Lo aveva annunciato giovedì al “Corriere”: «La situazione è grave. Sto valutando seriamente l’ipotesi di prendere in mano la situazione». Ieri, la decisione: per trovare una positiva soluzione alla crescente emergenza occupazione, scenderà in campo il Prefetto, Giuseppe Altorrio, massimo rappresentante dello Stato nel territorio, accogliendo l’invito delle Rappresentanze sindacali unitarie della Eems e di Fiom, Fim ed Uilm, ha convocato per lunedì pomeriggio alle 17 tutte le forze interessate a trovare una risposta alla crisi occupazionale che giorno dopo giorno sta attanagliando sempre più la realtà reatina. Dai neoparlamentari Gavino Angius e Pietro Carotti, al consigliere regionale Roberto Giocondi, dal sindaco Antonio Cicchetti al presidente della Provincia Giosuè Calabria, dalle Rsu alle organizzazioni sindacali. Tutti insieme intorno allo stesso tavolo per dirimere una vertenza apertasi su più fronti (Eems, Alcatel, Lombardini, Bellini & Trinchi etc…) e che solo con interventi straordinari può trovare una sua definizione.

«Non avevo dubbi che il Prefetto accogliesse la nostra richiesta. La situazione è delicata e solo unendo gli sforzi possiamo venirne fuori», ha commentato Tonino Pietrantoni, della Fiom-Cgil. Che insieme ai colleghi Maurizio Di Meo per la Uilm e Reno Pasquale della Fim, ha ieri mattina incontrato, presso la sede dell’Assoindustriali, i vertici aziendali della “Lombardini”, la ditta di motori agricoli che ha annunciato di voler mandare in cassa integrazione straordinaria, fino ad agosto, 120 dei 305 operai. «È stato un incontro interlocutorio, quello con i vertici aziendali. Insieme ai colleghi Di Pasquale ed Ostili – ha detto Pietrantoni – abbiamo chiesto ai rappresentanti della Lombardini i motivi per cui hanno richiesto la Cig, spiegando che non possono vivere di fortuna: il prodotto non si vende soltanto se la lira scende rispetto al marco. Per essere competitivi sul mercato, bisogna fare investimenti e realizzare nuovi prodotti. Su questo punto abbiamo avviato un approfondito ragionamento e deciso di aggiornarci all’inizio della prossima settimana. Credo comunque – ha concluso il segretario provinciale della Fiom – che ci siano gli spazi per una trattativa».

Nel pomeriggio, Pietrantoni e gli altri colleghi del sindacato hanno poi avuto un nuovo incontro.

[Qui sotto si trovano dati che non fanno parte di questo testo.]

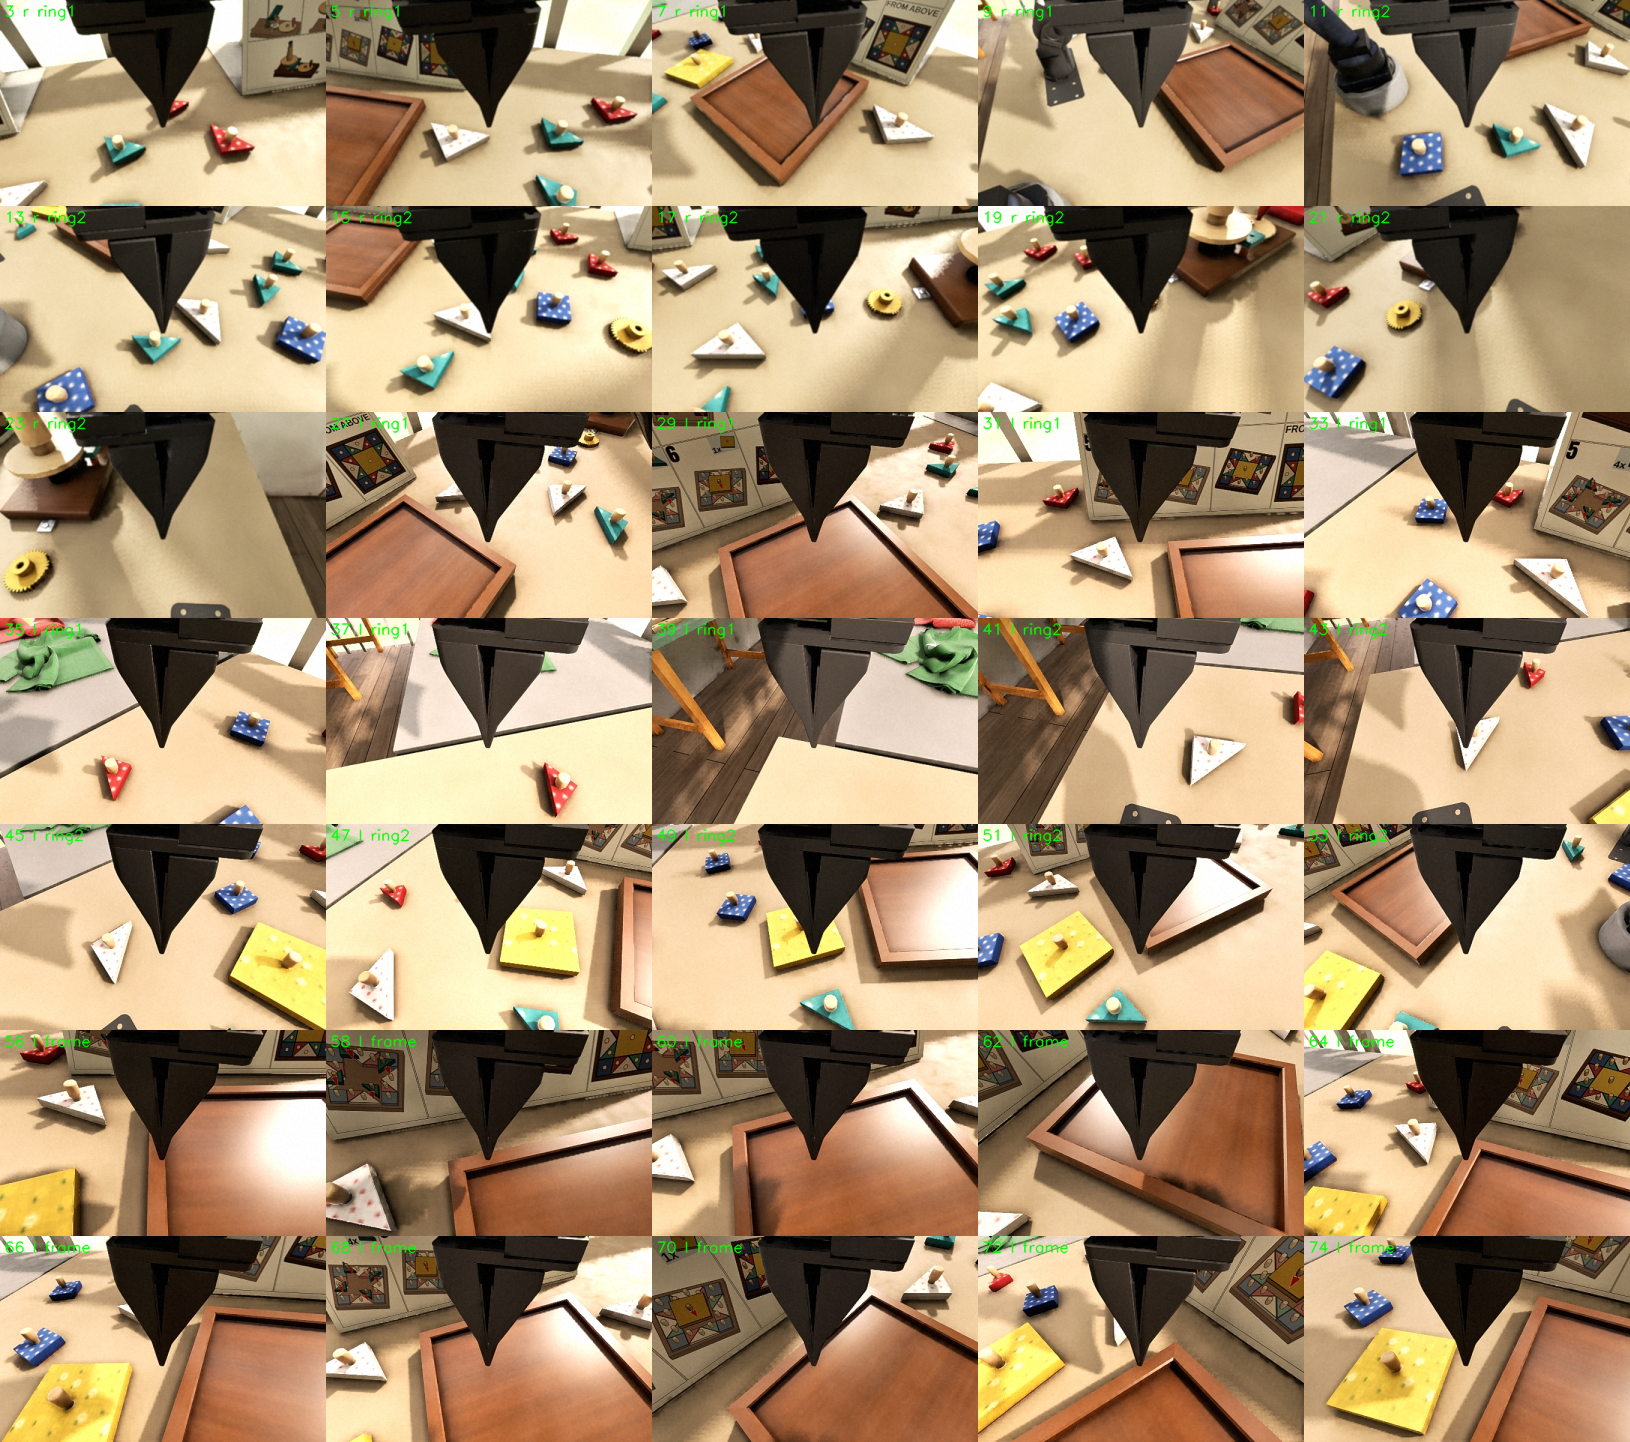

Interlocutori, questa volta, i neo parlamentari reatini Angius e Carotti. Il summit, avente per oggetto l’incerta situazione occupazionale del nucleo industriale reatino, si è svolto presso la sede locale dell’Ulivo. «Con Angius e Carotti – ha spiegato ancora Pietrantoni – abbiamo fatto il punto della situazione e delineato le linee di azione. Nelle parole dei due parlamentari abbiamo però riscontrato coerenza con quelli che erano stati i loro impegni in sede di campagna elettorale». Un concetto, quest’ultimo, ripreso anche dal segretario generale Vincenzo Giuli. Che, ha però puntato l’indice contro i ritardi della Provincia.

«Dobbiamo discutere del patto territoriale da una vita, ma da parte dell’ente provinciale – ha detto ieri Giuli – non abbiamo ancora nessun segnale. Su questo versante si sta ritardando in maniera incredibile. Ed ormai non esistono più neppure alibi. E’ bene che tutti facciano il proprio dovere».